"Lawn Dogs" Star Sam Rockwell Prefers Screwy Characters
by Joey Berlin


After getting his first brush with fame
                      opposite John Turturro in "Box Of
                      Moonlight" last year, Sam Rockwell plays
                      another non-traditional lead in his new
                      movie, "Lawn Dogs," opening in limited
                      release this weekend. 

Directed by Australia's John Duigan, this charming little tale casts Rockwell as a gardener who finds a kindred spirit in another local outcast, a young girl who has just moved into the Kentucky suburb where he cuts lawns.

"I think it's a beautiful story about people from two different backgrounds who make a human connection," offers Rockwell.
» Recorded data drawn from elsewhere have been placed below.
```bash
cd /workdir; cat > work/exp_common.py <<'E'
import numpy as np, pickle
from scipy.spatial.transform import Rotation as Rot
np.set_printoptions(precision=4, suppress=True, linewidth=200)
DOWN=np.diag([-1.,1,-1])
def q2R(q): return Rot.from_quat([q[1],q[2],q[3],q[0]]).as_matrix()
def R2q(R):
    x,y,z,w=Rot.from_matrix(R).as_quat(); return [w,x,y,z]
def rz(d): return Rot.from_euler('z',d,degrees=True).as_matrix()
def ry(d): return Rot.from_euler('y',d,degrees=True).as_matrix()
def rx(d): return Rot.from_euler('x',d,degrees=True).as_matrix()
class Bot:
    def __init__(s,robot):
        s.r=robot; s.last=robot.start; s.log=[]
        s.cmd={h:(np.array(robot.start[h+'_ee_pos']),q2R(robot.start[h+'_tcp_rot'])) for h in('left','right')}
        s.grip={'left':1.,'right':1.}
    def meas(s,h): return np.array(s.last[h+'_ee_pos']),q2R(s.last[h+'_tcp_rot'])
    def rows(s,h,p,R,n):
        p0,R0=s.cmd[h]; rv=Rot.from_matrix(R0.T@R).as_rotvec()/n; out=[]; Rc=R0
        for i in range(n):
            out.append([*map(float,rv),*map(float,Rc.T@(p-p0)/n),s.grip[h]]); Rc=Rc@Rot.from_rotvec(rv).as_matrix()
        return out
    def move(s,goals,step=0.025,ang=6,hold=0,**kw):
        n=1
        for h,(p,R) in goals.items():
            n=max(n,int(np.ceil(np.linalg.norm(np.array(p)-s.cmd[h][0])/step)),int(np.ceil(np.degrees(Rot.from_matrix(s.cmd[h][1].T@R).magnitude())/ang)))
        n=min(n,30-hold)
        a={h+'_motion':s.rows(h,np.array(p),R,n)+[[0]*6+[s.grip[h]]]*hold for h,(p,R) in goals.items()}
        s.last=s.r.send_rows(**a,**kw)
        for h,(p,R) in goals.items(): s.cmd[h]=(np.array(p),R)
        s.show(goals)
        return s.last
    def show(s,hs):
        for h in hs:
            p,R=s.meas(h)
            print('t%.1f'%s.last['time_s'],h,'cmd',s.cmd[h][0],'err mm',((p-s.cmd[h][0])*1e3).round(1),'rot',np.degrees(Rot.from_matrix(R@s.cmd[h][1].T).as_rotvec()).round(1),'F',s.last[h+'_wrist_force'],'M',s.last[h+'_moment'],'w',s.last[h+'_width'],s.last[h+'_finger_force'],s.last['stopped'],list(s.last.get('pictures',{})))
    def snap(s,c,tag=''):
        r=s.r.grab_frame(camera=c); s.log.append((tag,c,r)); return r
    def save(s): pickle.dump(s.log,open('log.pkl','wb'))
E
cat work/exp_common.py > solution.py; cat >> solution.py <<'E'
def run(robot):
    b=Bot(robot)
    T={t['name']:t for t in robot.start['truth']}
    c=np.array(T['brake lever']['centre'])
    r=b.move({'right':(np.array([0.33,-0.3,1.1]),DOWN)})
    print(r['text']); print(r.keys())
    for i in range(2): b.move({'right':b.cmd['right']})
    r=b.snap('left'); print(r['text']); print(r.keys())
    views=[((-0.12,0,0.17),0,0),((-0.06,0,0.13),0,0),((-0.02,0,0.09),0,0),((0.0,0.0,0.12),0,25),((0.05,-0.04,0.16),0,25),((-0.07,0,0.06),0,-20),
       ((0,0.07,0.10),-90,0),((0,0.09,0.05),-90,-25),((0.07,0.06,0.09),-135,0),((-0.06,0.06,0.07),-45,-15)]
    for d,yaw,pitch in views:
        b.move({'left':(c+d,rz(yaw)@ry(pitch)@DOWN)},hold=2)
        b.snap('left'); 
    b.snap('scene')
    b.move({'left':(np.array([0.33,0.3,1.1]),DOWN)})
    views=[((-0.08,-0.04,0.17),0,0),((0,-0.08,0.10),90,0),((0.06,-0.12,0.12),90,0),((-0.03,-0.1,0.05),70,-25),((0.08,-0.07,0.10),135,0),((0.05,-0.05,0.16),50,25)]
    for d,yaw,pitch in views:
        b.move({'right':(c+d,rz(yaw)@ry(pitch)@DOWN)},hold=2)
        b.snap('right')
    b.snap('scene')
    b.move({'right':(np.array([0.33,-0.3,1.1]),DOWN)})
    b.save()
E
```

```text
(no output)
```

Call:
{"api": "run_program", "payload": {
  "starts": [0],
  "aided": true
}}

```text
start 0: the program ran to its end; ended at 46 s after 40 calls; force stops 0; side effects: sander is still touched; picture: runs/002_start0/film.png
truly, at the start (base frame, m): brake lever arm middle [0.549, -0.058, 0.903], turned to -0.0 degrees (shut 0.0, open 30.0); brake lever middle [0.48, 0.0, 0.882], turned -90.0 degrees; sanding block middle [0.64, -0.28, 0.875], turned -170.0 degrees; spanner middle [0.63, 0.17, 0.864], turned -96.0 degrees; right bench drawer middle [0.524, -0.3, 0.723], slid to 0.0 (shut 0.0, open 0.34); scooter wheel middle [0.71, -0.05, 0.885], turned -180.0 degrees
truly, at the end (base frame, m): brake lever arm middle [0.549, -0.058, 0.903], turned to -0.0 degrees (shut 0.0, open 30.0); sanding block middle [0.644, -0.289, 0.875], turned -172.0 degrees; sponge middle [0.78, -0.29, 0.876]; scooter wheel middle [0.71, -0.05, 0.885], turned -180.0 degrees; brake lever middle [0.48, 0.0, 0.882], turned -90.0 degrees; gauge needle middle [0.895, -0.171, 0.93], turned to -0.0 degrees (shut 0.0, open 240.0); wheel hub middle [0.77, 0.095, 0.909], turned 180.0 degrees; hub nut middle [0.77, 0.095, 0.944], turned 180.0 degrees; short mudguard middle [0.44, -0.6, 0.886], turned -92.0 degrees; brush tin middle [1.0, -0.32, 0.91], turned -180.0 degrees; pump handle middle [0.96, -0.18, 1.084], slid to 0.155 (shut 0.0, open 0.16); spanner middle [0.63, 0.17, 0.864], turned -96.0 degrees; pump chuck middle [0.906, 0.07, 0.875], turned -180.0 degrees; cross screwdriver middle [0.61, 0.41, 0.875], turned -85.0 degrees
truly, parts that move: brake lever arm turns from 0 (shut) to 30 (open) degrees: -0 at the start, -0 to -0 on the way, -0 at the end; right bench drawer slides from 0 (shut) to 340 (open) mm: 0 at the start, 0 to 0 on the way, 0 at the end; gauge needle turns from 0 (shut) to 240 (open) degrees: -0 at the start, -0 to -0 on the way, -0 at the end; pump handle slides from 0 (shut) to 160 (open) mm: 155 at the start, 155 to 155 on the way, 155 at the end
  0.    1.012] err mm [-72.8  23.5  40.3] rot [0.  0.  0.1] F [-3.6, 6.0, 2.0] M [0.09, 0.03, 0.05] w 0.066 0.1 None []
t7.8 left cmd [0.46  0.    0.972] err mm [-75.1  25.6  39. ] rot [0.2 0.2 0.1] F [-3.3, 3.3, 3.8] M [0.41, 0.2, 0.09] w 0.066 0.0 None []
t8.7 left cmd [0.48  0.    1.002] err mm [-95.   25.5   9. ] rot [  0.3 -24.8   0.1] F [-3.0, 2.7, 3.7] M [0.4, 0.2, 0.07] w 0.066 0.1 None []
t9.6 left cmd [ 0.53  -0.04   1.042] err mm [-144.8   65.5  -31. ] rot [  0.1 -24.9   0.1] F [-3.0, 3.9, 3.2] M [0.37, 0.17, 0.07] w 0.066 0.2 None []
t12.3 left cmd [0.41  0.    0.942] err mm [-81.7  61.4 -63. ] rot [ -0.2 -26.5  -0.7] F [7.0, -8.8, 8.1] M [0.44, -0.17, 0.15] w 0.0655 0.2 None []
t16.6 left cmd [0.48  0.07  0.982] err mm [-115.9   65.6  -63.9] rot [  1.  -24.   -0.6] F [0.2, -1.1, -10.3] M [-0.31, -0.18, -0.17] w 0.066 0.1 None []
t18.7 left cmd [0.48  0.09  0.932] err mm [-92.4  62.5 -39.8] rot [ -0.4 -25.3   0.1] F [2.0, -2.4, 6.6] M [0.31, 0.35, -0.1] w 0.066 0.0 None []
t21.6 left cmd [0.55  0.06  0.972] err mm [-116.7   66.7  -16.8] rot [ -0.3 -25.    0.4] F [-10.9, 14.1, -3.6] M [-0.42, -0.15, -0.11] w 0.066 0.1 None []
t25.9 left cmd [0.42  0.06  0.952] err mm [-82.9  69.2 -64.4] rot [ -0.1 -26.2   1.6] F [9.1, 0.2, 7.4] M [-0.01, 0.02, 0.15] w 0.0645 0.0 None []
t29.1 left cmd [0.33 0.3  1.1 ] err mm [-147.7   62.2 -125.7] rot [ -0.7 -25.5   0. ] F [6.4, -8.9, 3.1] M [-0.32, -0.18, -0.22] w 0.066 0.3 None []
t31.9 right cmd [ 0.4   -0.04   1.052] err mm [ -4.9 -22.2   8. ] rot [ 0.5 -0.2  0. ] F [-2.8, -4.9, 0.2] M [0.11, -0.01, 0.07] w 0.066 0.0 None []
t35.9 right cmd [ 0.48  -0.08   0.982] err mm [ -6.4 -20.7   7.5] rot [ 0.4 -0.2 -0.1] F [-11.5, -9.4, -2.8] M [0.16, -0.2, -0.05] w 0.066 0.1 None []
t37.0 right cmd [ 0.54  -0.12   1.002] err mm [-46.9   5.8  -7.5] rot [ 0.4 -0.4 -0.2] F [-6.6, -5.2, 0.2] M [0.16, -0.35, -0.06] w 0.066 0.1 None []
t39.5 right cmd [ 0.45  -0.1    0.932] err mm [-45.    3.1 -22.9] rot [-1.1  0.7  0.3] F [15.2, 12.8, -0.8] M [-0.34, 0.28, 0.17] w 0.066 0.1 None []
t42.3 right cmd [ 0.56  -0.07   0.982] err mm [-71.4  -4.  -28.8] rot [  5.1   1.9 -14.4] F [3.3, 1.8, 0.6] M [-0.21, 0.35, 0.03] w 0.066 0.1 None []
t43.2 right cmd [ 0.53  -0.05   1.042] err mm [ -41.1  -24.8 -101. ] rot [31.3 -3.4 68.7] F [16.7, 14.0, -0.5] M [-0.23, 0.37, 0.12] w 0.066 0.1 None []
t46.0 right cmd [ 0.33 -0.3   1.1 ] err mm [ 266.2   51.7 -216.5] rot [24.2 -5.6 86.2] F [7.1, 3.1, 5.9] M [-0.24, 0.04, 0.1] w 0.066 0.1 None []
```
"That's what's really great about it. People who wouldn't normally be connected become connected. They're not really allowed to, but they do it anyway. It's a buddy movie, a princess and a pauper."

Like "Box Of Moonlight," Rockwell has a nude scene in "Lawn Dogs." His character parks his car on a bridge, strips his clothes off, and dives into the river below - while other blocked motorists stand by and gawk.

"It's out there," laughs Rockwell. "It's a rebellious act, that's what it's about. I don't think it's about showing the guy's body. He's in touch with a sexuality that the town is afraid of. He's giving the bird to everybody. When I read the script I thought, I already did this in `Box Of Moonlight,' I don't know. In fact, there was a debate about the full frontal thing, but they said it was going to be so far from the camera that it doesn't matter and I thought, What the hell."

Rockwell's free-spirited nature reflects his background. His mother is now a painter, while his father is a union organizer, but both were actors when he was growing up as an only child in New York.

"I did a play with my mother and her crazy East Village friends when I was ten," he recalls. "We were doing improvisational comedy when I was 11. I went to parties with adults when I was a kid, with weird crazy people."

Maybe that's why Rockwell believes that "all the best characters are a little screwed up." And he plays a bunch of them in a series of films due out later this year.

In July, he will be seen in "Safe Men," which he compares to "The In-Laws" and "Some Like It Hot." He plays an untalented folk singer mistaken for a safe cracker in Providence, Rhode Island.

In the fall release, "Jerry And Tom," directed by Saul Rubinek and co-starring Joe Mantegna, he plays a car salesman-slash-hitman, "a goofball who turns into a serious killer."

He also just finished filming a classically screwed up character, Flute, in Michael Hoffman's version of Shakespeare's "A Midsummer Night's Dream," with Kevin Kline and Michelle Pfeiffer, set in turn of the century Italy.

"It's a little different, but it's really cool," Rockwell promises. Sounds like his career so far, in a nutshell.